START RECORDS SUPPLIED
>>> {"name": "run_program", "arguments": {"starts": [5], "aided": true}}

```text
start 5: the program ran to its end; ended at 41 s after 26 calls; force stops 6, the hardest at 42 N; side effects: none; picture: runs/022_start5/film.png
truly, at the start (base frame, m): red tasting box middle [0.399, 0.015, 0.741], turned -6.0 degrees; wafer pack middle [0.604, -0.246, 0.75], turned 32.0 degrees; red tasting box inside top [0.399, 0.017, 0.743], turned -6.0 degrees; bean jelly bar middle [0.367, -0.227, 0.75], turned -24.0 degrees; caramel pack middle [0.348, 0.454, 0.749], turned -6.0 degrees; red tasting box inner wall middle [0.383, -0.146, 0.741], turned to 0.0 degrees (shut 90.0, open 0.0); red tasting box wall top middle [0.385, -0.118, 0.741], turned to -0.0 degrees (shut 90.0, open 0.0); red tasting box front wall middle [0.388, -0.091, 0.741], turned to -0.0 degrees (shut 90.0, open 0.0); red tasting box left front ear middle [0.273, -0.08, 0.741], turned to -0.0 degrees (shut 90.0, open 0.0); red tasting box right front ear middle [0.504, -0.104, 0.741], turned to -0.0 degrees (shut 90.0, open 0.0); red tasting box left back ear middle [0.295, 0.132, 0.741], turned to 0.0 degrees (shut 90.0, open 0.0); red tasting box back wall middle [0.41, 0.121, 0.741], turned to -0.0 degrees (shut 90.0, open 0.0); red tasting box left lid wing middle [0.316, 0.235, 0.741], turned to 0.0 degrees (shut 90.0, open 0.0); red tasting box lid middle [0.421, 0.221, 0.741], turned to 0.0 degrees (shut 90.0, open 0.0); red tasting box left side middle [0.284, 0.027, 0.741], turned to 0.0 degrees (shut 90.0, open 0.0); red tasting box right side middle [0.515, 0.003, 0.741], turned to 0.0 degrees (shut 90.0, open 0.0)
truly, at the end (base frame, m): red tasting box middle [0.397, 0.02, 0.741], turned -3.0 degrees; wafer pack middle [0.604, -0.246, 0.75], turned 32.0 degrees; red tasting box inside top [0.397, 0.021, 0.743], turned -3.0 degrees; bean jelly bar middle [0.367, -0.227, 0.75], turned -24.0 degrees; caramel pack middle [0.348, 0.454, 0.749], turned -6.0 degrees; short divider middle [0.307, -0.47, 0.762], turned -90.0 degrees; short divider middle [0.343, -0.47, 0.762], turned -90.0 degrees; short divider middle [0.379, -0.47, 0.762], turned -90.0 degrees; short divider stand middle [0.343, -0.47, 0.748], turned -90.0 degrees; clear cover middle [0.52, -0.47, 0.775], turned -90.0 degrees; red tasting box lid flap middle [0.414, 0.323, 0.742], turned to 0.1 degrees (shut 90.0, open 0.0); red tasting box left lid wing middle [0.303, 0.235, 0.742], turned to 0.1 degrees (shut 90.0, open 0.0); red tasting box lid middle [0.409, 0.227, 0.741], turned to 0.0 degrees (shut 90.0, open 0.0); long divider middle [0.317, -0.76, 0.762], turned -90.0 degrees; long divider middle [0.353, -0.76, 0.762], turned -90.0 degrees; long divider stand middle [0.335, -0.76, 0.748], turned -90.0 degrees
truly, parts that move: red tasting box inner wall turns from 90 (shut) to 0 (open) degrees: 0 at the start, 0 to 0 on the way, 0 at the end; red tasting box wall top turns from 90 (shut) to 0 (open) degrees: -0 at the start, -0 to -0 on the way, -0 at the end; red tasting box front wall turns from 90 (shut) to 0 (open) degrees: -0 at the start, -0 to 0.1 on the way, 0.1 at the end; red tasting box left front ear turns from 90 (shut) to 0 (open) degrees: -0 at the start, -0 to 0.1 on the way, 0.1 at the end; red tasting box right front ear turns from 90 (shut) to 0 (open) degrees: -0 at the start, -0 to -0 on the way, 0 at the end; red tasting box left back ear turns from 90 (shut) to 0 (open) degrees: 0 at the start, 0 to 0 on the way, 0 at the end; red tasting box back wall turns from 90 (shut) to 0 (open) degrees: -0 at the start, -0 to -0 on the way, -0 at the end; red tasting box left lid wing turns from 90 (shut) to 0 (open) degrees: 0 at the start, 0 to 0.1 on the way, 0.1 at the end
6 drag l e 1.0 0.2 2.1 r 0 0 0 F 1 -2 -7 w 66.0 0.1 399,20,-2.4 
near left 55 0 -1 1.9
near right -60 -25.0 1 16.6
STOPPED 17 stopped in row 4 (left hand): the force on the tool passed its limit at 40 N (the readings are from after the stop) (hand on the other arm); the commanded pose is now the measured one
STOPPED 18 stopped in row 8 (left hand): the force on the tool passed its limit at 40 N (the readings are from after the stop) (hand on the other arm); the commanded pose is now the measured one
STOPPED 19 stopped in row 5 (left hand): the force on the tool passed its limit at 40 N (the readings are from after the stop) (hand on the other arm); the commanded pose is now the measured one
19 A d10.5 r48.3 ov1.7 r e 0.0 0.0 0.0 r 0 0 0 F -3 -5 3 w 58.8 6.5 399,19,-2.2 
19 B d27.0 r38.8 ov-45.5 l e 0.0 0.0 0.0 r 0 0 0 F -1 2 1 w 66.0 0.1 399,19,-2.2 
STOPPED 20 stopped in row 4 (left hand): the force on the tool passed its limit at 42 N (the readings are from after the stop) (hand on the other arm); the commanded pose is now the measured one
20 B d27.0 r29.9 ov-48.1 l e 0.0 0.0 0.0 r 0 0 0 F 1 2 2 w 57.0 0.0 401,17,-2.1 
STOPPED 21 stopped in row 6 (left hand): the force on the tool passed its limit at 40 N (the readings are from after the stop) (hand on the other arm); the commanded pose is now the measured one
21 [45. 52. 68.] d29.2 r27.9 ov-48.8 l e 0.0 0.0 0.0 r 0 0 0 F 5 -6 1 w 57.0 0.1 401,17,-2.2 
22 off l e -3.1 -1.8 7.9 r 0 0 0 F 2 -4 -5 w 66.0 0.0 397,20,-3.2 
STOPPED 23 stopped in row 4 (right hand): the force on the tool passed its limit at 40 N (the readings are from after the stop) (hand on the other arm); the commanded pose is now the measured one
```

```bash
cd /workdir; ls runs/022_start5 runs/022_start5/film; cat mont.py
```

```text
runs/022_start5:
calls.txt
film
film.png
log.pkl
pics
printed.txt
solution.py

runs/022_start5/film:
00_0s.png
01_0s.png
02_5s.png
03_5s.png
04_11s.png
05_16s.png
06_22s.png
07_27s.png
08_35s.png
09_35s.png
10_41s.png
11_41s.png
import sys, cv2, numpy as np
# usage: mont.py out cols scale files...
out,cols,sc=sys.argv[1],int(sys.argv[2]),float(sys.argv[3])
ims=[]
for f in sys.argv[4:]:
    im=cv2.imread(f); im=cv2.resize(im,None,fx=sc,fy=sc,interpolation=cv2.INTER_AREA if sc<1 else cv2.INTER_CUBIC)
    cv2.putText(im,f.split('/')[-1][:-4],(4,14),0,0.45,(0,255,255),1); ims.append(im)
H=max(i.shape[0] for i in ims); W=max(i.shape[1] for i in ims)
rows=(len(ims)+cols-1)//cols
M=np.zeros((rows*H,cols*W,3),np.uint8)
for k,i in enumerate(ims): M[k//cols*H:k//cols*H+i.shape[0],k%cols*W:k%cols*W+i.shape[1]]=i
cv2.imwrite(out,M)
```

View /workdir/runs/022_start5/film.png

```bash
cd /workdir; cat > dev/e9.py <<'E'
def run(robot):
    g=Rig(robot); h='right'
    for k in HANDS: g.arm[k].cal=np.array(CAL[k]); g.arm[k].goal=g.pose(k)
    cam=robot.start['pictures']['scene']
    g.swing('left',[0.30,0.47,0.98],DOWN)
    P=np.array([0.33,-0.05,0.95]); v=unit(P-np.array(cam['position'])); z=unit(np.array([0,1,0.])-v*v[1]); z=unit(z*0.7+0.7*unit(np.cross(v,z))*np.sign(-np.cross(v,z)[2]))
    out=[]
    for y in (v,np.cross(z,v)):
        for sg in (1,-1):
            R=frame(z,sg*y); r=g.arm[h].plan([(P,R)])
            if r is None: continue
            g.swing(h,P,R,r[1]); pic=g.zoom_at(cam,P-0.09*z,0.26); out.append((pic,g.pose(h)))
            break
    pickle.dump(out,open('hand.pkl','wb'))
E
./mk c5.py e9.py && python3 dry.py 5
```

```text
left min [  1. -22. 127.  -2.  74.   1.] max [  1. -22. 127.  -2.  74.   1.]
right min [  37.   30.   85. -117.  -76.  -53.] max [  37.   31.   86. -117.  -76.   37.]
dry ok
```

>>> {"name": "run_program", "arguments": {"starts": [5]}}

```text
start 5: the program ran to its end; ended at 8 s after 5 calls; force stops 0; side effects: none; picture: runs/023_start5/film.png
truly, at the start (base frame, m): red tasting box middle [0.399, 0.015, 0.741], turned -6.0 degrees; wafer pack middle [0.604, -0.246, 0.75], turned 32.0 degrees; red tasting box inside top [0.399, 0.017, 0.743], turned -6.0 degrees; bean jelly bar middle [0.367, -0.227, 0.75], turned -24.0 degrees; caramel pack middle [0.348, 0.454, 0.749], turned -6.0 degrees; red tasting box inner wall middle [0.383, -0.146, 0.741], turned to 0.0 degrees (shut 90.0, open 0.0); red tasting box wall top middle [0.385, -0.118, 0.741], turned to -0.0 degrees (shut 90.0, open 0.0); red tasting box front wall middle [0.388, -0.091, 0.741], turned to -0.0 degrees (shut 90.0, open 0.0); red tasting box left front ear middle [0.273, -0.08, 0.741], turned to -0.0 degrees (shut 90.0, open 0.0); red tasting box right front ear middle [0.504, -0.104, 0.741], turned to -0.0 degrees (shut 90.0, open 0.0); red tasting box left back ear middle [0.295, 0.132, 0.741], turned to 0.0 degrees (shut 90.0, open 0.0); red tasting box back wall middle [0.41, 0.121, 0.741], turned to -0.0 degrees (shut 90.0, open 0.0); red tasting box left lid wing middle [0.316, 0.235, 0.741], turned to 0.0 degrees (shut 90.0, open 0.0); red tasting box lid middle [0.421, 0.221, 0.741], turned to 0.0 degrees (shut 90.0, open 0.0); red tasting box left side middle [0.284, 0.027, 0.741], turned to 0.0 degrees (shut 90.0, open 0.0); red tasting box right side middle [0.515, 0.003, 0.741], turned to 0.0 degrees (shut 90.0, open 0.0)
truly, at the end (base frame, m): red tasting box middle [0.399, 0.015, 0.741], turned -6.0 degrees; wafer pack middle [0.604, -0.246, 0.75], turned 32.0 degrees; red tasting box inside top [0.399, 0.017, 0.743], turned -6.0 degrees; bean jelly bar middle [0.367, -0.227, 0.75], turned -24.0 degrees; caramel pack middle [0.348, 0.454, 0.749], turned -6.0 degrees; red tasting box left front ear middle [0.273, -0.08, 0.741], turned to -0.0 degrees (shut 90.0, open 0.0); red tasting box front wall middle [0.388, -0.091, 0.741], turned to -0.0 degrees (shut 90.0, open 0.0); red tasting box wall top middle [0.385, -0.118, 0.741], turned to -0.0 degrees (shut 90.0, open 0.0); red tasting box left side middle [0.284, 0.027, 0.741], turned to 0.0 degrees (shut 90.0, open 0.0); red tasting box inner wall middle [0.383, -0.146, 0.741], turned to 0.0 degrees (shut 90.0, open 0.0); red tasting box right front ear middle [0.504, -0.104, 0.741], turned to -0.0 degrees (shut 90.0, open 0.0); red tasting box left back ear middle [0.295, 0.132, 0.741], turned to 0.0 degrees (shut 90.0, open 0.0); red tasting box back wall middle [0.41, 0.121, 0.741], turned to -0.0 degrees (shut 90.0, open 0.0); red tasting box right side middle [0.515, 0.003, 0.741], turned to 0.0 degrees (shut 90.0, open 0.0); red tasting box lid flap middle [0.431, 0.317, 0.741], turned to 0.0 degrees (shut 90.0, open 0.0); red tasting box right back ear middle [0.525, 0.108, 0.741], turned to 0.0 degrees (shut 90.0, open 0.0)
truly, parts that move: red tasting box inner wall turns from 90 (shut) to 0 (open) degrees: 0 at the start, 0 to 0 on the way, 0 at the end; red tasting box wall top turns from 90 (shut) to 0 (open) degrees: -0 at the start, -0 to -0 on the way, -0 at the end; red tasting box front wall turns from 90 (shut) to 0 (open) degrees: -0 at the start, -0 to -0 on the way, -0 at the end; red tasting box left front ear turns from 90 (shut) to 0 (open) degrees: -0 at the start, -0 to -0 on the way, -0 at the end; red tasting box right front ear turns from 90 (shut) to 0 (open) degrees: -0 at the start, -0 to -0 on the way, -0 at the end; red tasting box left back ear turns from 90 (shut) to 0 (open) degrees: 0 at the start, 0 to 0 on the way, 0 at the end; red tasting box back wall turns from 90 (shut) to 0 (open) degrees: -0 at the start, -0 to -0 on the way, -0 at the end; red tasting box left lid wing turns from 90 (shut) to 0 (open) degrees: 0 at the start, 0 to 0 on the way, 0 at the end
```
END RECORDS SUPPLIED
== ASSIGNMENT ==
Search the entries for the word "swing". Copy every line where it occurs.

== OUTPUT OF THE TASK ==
    g.swing('left',[0.30,0.47,0.98],DOWN)
            g.swing(h,P,R,r[1]); pic=g.zoom_at(cam,P-0.09*z,0.26); out.append((pic,g.pose(h)))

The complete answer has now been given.